Não há direito à privacidade para práticas de construção

Uma decisão do Marche TAR reitera que o acesso às escrituras de uma licença de construção deve poder ser assegurado a todas as partes interessadas.

Não há direito à privacidade para práticas de construção

Direito de acesso a práticas construtivas

Você já teve um vizinho fazendo obras e tendo dúvidas se elas estão ou não autorizadas? Ou que talvez eles afetem seu direito à propriedade?
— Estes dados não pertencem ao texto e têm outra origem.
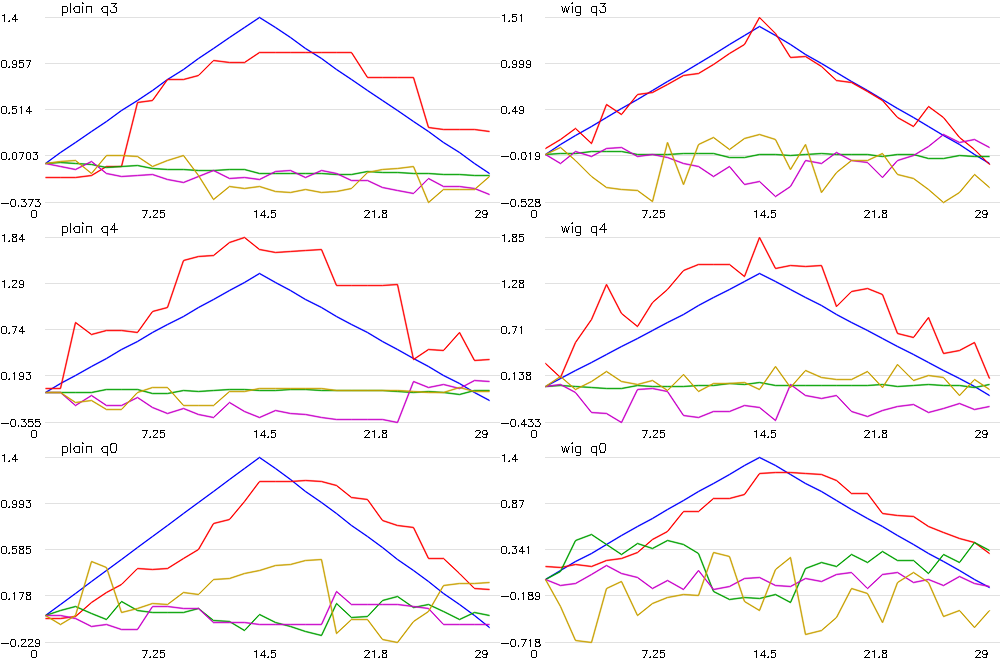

acesso a práticas de construção

Nestes casos, é justo saber que, além de casos muito raros protegidos por lei, para práticas de construção, não há direito à privacidade. De facto, as práticas de construção são consideradas documentos que qualquer cidadão com interesse directo ou portador de interesses públicos pode consultar, mediante pedido, ao gabinete técnico do município competente.
Recentemente, o tema foi tratado pelo Tribunal Administrativo Regional (TAR) da Marche, que, com sentença de 7 de novembro de 2014 n.923, reiterou que o acesso às escrituras de uma licença de construção deve poder ser assegurado a todas as partes interessadas.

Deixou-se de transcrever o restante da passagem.